During the middle of a song - though the ossifying word “song” doesn’t do justice to the amorphous musical exploration of feeling that was happening - Coltrane set his saxophone down on the ground, and began beating his chest while chanting into the mic.
Rashied Ali, on drums, asked: “What’s happenin’ ‘Trane?”
Coltrane: “I’m just givin’ the people all that I can, and now the horn’s gettin’ in the way.”
Here’s Cornel West recounting the story (from 1:14:37 - 1:15:00):
For a moment, dwell on the modes of consciousness at play in that situation. How might it feel, when the only way you feel capable of giving yourself to an audience, of giving everything that you have, is by setting your instrument aside and beating on your chest?

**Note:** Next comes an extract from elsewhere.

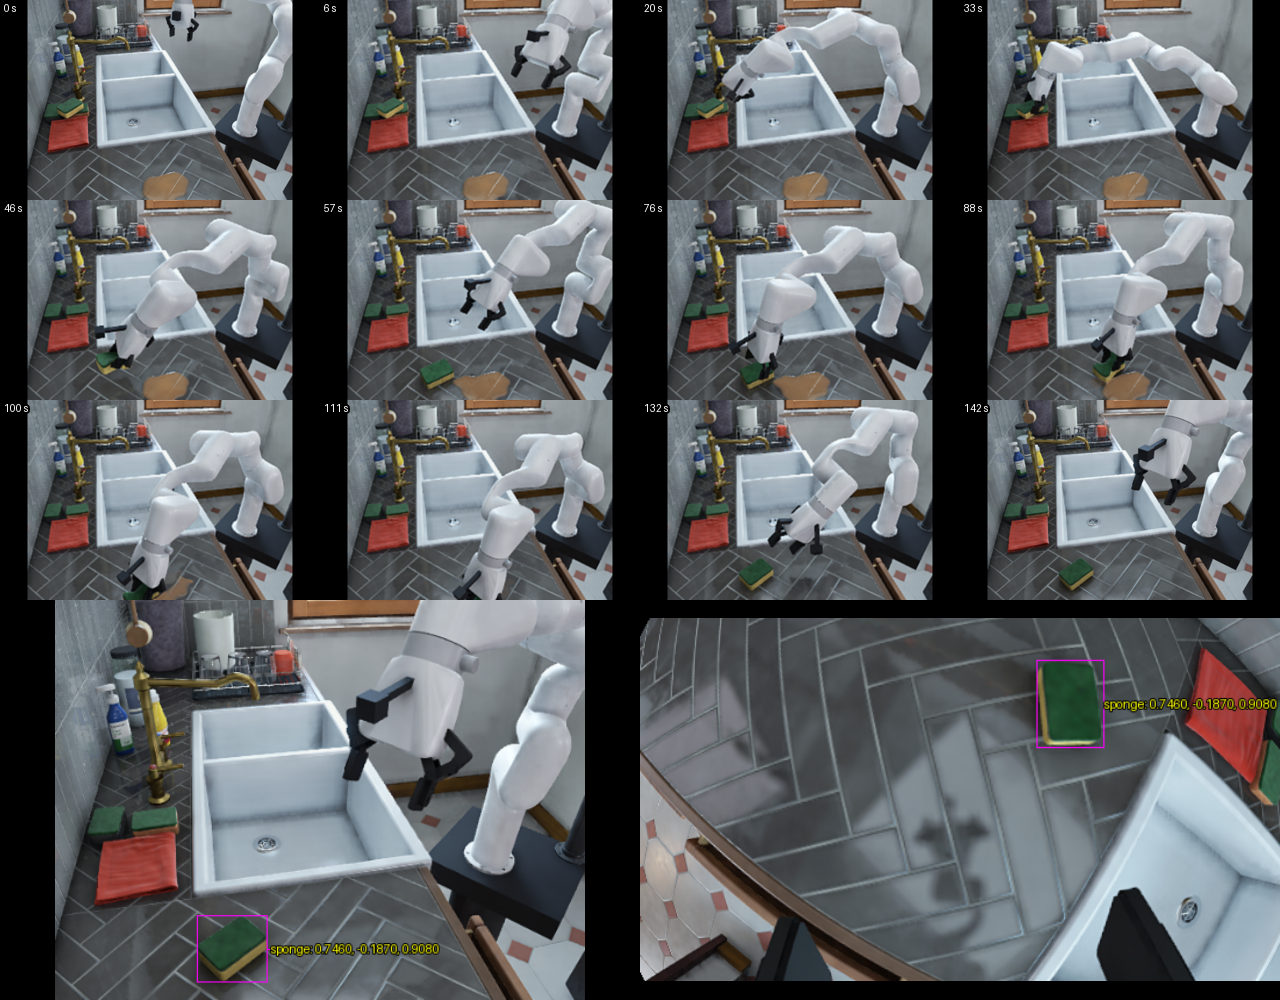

There’s an obvious absence of any self-consciousness. Could you do something like that if you were nervous about how others might perceive you? I couldn’t. It’s a full exploration of what kinds of feeling can be constructed inside any given moment, what kinds of connective, emotive channels can be forged inside of a communal situation.
What are the farther, stranger reaches of how we can relate to, and connect with, one another?
This invokes a strange but groovy parallel with the Situationist International (1957-1972), a group of European social revolutionaries advancing a psychological critique of capitalist consciousness.
Their primary mode of revolt was the participatory act of ‘constructing situations’. Prominent member of the group, Guy Debord, writes:
“Our central idea is the construction of situations, that is to say, the concrete construction of momentary ambiences of life and their transformation into a superior passional quality.”
Sounds like Coltrane’s moment, no?
Debord continues that life inside capitalism is a series of moments drained of vitality, that capitalist modernity is a progression of situations emptied of passion, drained by the dictates of capital.
For Debord, as capital renders human lives subservient to its ideology, its raison d’être of sheer accumulation, that most human element, the “passional quality”, is lost:
“A person’s life is a succession of fortuitous situations, and even if none of them is exactly the same as another the immense majority of them are so undifferentiated and so dull that they give a definite impression of sameness. As a result, the rare intensely engaging situations found in life only serve to strictly confine and limit that life. We must try to construct situations, that is to say, collective ambiences, ensembles of impressions determining the quality of a moment.”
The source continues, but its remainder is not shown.